Have you tried your focaccia as a pizza crust? That's my next thing. I have made your recipe a few times now and its really good. I made one yesterday to have along with a pulled chicken salad. I switched the jack cheese with cheddar and added bacon bits and some other seasonings like garlic and onion granules red pepper flakes and oregano and everyone, even those not doing strict low carb thought it was really good...and I even forgot to put the flax meal in!

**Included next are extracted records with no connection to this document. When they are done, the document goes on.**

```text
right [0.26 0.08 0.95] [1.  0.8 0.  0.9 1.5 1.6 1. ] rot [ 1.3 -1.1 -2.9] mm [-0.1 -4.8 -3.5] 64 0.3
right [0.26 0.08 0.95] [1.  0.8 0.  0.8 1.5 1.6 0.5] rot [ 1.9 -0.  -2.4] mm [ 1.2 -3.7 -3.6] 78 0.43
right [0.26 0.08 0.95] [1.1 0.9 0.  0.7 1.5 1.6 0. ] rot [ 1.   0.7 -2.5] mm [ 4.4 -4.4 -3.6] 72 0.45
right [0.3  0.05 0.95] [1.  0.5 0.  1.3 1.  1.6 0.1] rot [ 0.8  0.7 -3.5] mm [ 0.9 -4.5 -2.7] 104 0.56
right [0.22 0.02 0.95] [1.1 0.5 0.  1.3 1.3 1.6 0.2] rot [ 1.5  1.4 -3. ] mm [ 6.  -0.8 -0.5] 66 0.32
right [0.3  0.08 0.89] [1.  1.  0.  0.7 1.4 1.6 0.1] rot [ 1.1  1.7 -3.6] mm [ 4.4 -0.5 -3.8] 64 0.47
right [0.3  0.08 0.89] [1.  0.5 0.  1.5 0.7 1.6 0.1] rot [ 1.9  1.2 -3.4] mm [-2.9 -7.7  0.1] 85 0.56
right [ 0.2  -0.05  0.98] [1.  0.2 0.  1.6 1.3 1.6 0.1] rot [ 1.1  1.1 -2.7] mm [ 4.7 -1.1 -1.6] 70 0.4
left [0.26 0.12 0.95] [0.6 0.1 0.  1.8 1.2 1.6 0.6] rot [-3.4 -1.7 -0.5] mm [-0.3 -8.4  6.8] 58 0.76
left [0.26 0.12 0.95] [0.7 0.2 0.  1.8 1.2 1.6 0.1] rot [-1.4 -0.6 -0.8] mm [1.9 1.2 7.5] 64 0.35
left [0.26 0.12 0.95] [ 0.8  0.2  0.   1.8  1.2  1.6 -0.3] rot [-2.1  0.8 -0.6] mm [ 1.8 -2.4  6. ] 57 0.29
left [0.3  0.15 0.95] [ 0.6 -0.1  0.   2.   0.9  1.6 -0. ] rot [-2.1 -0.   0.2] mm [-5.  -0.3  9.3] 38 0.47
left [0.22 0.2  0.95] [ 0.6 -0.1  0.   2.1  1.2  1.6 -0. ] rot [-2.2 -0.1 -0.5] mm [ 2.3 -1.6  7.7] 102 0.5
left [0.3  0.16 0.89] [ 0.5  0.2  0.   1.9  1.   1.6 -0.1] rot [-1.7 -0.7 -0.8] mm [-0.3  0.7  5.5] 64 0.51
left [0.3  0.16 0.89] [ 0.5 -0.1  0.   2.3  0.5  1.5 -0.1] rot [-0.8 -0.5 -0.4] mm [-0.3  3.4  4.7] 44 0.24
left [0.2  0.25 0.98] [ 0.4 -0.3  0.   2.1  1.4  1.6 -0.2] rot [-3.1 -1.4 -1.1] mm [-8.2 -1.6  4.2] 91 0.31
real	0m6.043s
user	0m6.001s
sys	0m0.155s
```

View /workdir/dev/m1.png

It seems like the focaccia would do well for a pizza. I've been using an Italian blend shredded cheese instead of the jack cheese anyway in the past and I think that seasoning mix I just described, minus the bacon bits would be good. I'm thinking baking it on the lower rack a few less minutes than the regular recipe so the bottom gets done and the top still a little soft, then let cool a bit and flip that over so the top is now the new bottom and the pizza toppings go on what was the more well done bottom which is now the top!

It seems like the focaccia would also be good made as a sweeter thing, with some sugar alcohol added and maybe bits of apple with cinnamon and vanilla too. Using a more benign cheese like the Jack would probably be best like your original recipe...and maybe some chia or poppy seeds.

Have you tried any fruit in the fococcia like that?

I didn't see a comments section on your web site, so I have to ask stuff here. Might as well let others learn rather than do it in PM's.

Thanks to you and your cheddar "biscuits" recipe, we will be having hamburgers WITH buns this memorial day. That recipe is a keeper for sure, they just need to be warm when serving.

I also did your pancakes again this weekend with good success. I used frozen raspberries and they turned out pretty good. Some sugar free maple flavor syrup melted with a little sugar free raspberry jelly poured over them made a great sweet-ish treat...with bacon.